Lorgues - Saint Ferréol

• Parcheggio : in centro città accanto al Punto Informazioni Turistiche.
• Dal parcheggio, raggiungere la porta saracena e la piazza San Francesco.
Risalire la via Sant’Onorato per 450 metri passando davanti alla casa di riposo, ad una bella croce in legno ed al grazioso giardinetto della cappella di Sant’Onorato.
• Alla rotonda, salire dritto per le scale della via crucis fino all’eremo di Saint-Ferréol.
• Aggirare l’eremo a sinistra ed al primo “S” della strada, continuare dritto per 100 mt. su un piccolo sterrato, poi raggiungere a destra la pista del percorso sportivo.
• Proseguire questo percorso per 1500 metri, passare davanti ad un antico forno da calce e raggiungere una strada.
• Risalire questa strada per 70 metri, poi girare a sinistra per ridiscendere verso il centro città via l’itinerario dell’andata ovvero la via crucis e la via Sant’Onorato.

La collina Saint Ferréol

Uno splendido mercato provenzale sul corso, una collegiata dal ricco mobilio del XVIII esimo sec., lo studio museo del pittore Rob Julien ed un intrico di vicoli da visitare tramite un itinerario di scoperta compiacciono pienamente gli amanti delle vecchie pietre.
Oltre al villaggio, gli affreschi della Madonna di Ben-Va e l’eremo di Saint-Ferréol ripercorrono il passato glorioso di Lorgues ...

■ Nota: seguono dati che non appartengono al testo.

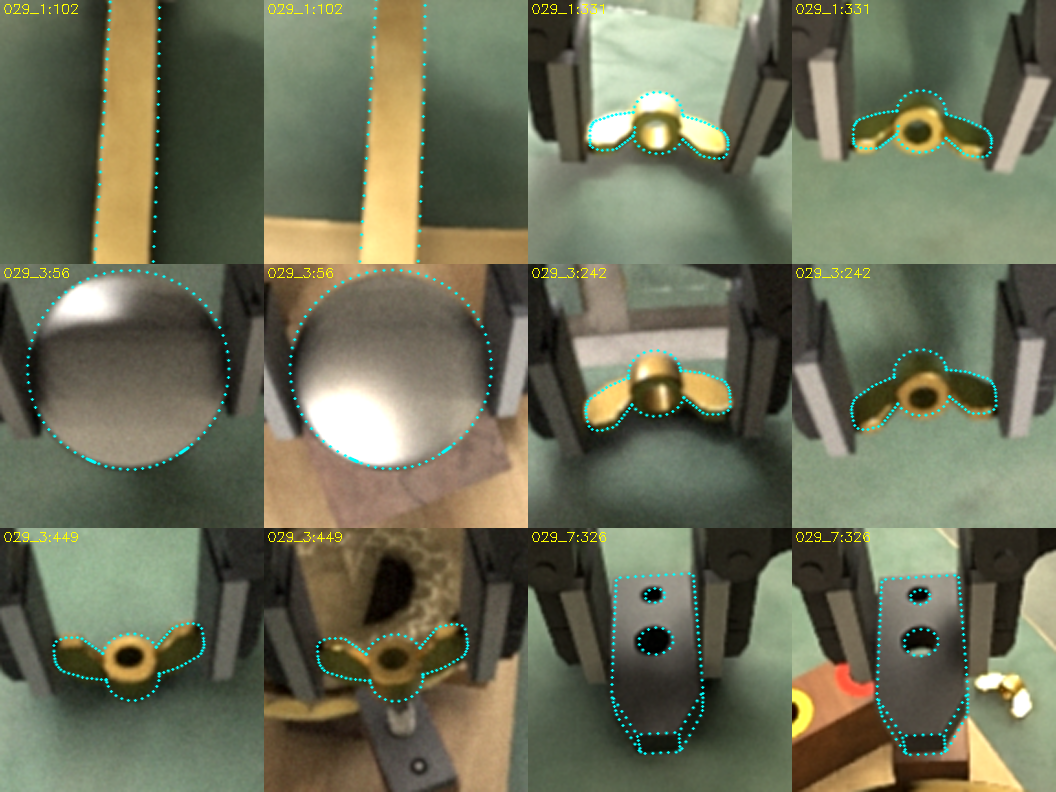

La croce, la via crucis, la cappella

La croce di missione del Relars

Questa croce, alta 6 metri, fu eretta sin dal 1802 davanti alla cappella di Sant’Ausilio in ricordo di una missione.
Spostata al Relars nel 1844 poi davanti al nuovo convento delle Cappuccine nel 1856, viene ornata con un cuore ed una corona di spine.
Il comune la fece ripristinare nel 2003.

La via crucis dei Cappuccini

Questa magnifica ‘calade’ (via ripida acciottolata) di 126 gradini è una “scorciatoia” che porta alla collina Saint-Ferréol.
Le 14 stazioni che si susseguono lungo l’ascensione sono degli oratori arricchiti di calchi in ghisa commissionati nel 1865 dal superiore del convento.
In cima si trovano un calvario risalente al 1857, la cappella di Saint-Ferréol nonché un museo d’arte sacra.
Aperto tutti i giovedì durante la stagione dalle 9 e 30 alle 12 e dalle 15 e 30 alle 17.

La cappella di Saint-Ferréol

La cappella di Saint-Ferréol inerpicata a quota 320, l’occupazione del sito risale alla seconda età del ferro ed esso ospitava un accampamento ligure fortificato. Il periodo medievale evoca un “castro di Calamarzo”. Il sito diventa un eremo, e l’arrivo successivo delle reliquie di Saint-Ferréol rafforza la vocazione religiosa del posto.

La cappella del XVII esimo sec. ospita numerosi ex voto che dimostrano il fervore degli abitanti di Lorgues nei confronti di Saint-Ferréol, tribuno romano del terzo secolo, noto per guarire dalla gotta e da incidenti legati ad armi da fuoco.